His grief. The world 
 
tells me in so many ways 
it was my fault: a woman 
 
walking across creaky floorboards 
in Amherst’s bookstore says, 
“No one could sneak up 
 
on you in here, huh?” How 
could you let this happen? 
 
Anything’s a trigger—blue 
Gatorade at the gas station, the 
kind the nurse made me 
 
drink after taking Plan B.
A man who does not 
 
let go of my hand after 
he shakes it. The night 
I was raped, blood 
 
seeped through my jeans 
as I walked back 
 
to my room. Are you all 
good? he asked as he zipped 
up his pants and he meant it, 
 
if I remember right.
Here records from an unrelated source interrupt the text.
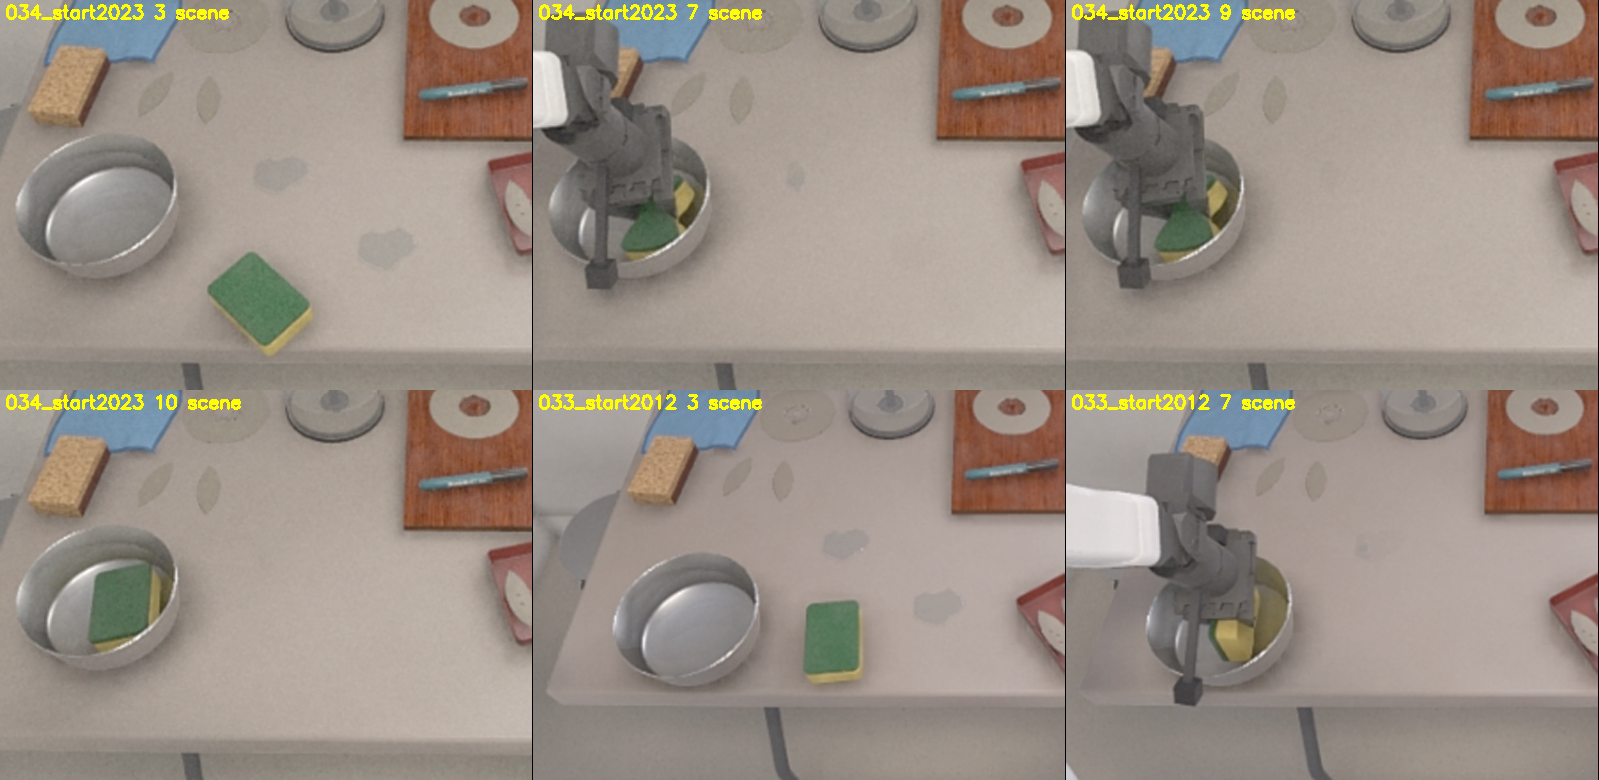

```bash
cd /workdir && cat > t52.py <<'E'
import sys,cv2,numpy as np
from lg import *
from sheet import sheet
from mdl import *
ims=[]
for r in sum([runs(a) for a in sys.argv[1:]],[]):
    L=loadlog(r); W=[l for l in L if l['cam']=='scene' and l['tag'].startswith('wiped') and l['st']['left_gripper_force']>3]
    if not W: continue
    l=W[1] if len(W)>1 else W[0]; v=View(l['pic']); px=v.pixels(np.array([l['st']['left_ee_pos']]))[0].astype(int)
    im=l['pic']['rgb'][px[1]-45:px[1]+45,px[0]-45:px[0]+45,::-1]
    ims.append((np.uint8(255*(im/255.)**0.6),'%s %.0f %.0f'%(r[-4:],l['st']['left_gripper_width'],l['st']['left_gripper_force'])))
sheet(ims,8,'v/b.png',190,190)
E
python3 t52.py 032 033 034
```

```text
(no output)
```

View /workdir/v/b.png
If 
I stand under cold water 
 
long enough for my blue 
fingers to forget they
held his minutes before he 
 
held me down on the bed. 
When a man tells me Life 
 
doesn’t give you trigger 
warnings, I bite my cheek hard 
enough to draw blood
 
trying not to ask, what happens
if I forget? What happens 
 
at night, when I hear the door 
knob of my hotel room jiggle,   
the thud of a body trying 
 
to get inside? When I throw
open the door, the drunk 
 
girl who thinks this is her 
room jumps when she sees 
the look on my face.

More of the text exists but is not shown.